Wednesday, August 21, 2013

flooding in another city





almost a week now national news tell nothing new:  flood and flooding somewhere:  the southwest monsoon; torrential rains; collapsed dykes and dams; overflowed rivers; and waves after waves of mudwaters having made their ways to the cities, mudwaters with the strength of twenty or more feet deep burying roads and cars and trucks and houses.  boats hovered by houses' roofs.  no Ark.  and crowding at the centers, the countless evacuees.

the local news tell a different story:  the collision of an oil tanker and a passenger boat.  more than two hundred missing.  a pregnant woman found floating at sea.  and that it has been more than seventy-two hours and so operations have changed from search-and-rescue to search-and-retrieval.  

government, as expected, is diligent on working on blame and accountability: they are out looking for a woman believed to have siphoned money.

the champion church is doing nothing.  while all the weather forecasters tell everyone to continue expecting rain.

but in this place, how the full moon shines quiet and bright.  i try.  the airline tickets lying in wait.














 

Tuesday, August 13, 2013

copenhagen





Copenhagen is not a real city, he says, reviewing the number of murders and theft, the number of people that is less 

than the population of stricken children in the humid city where we were 
eating eggs benedict in a place that smelled of vanilla.  A waiter named Denmark 

came to pour water.  The name on the tag on the crisp white shirt.  Only in this country, he adds, noticing the name.  I only thought what a happenstance--having known 

such penchant for first names:  a Xhemei, an Angus, a Lucy Pearl, a Lefer, a Lady Goddess,  
a Lady Macbeth, a Sir Lord, a Phil.Mighty, a Douglas McArthur, an Avril Lavigne.

Copenhagen is not a real city, he says again, pointing at more cities and stopping, perhaps
not without a touch, the cities in his Italy.  The man missing his home.


















Thursday, August 8, 2013

traveling short distances





1. it is thursday.  after having made a few arrangements, there is a four-hour breath before another plunge.  this is it, now, and i take it, even though i am unable to stop glancing at the clock, not knowing exactly whether it is out of apprehension or anticipation. 

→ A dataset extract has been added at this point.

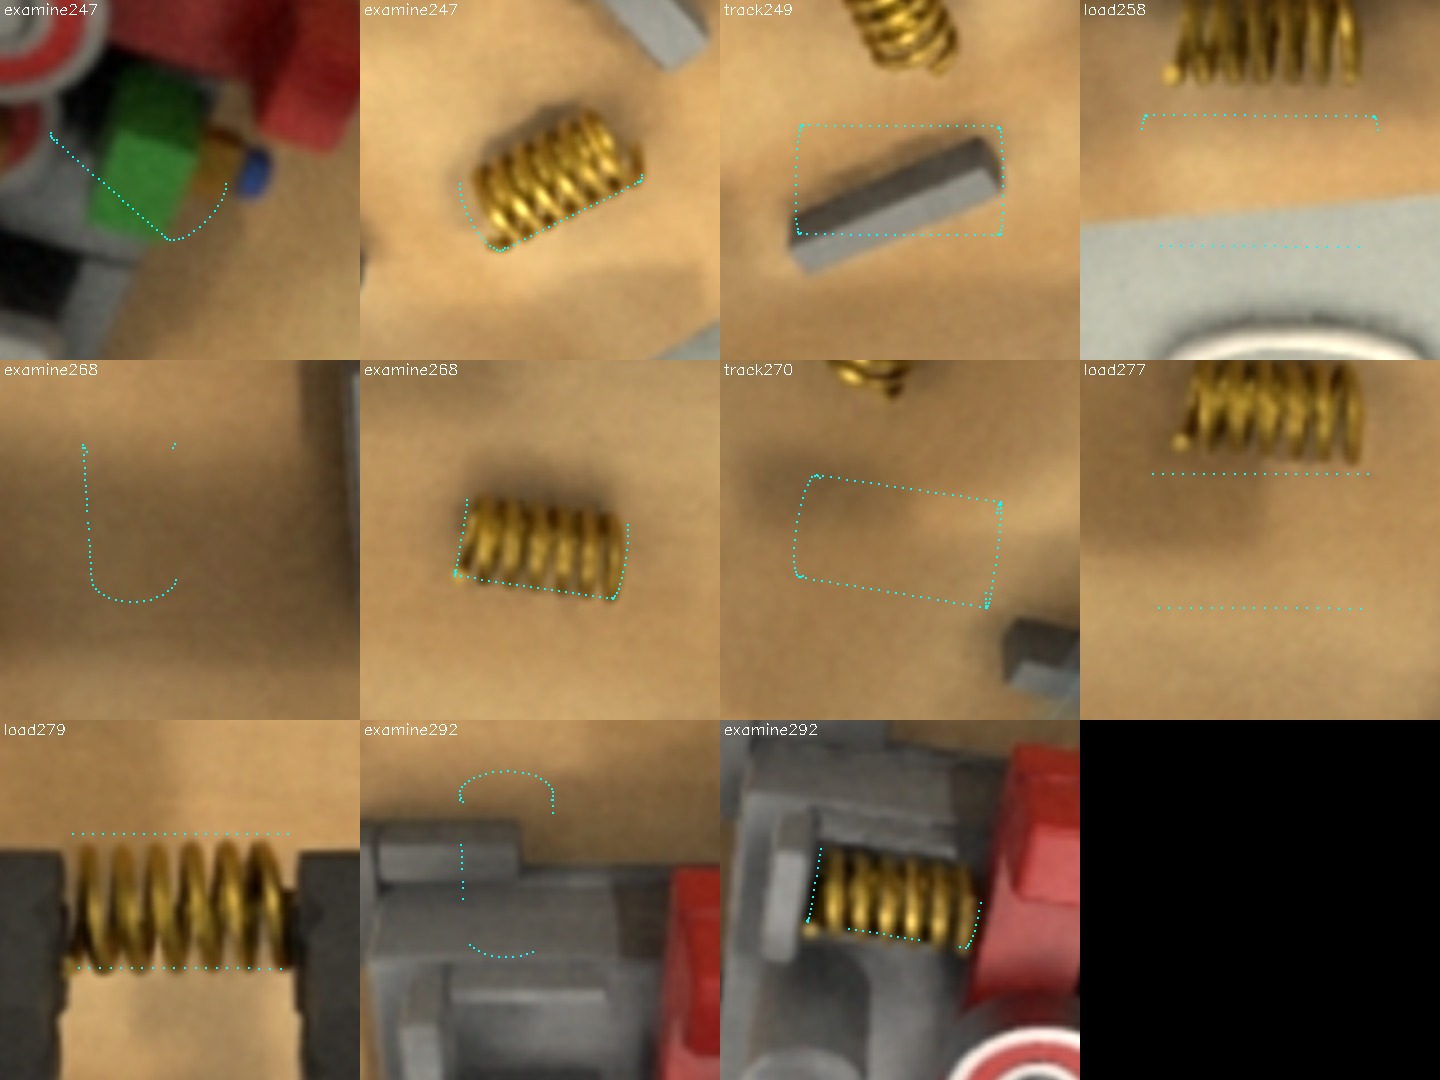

2. after yet another meeting last night which thankfully did not extend 'til past eight, had a brief exchange with Greg who is not of this city and who is always a pleasure to talk with, mainly because the exchange, in another language and of ontological topics, is reminiscent of things.  last night, the brief conversation included the subject of philosophy being categorized in the social sciences vis a vie being categorized in the letters; also the idea of line as an illusion to which he answered phenomenology.  i do not know if it is his former monastic life and the considerable theology studies i've had, or the circles of people in the country of another time, space, place, and language that we both happen to know, or both of these somehow meet.   we do not talk about details of previous or current lives; these are irrelevant.

3. she looked extra pretty last night when i arrived and told her so.  you don't look exhausted at all at work, i joked and she laughed.  she had arrived earlier and had time to make dinner. i did the dishes and walked with the dogs.  stayed up 'til almost midnight doing paperwork.

4. read a poem before bed.  even in poetry, the sad, difficult world is always of beauty.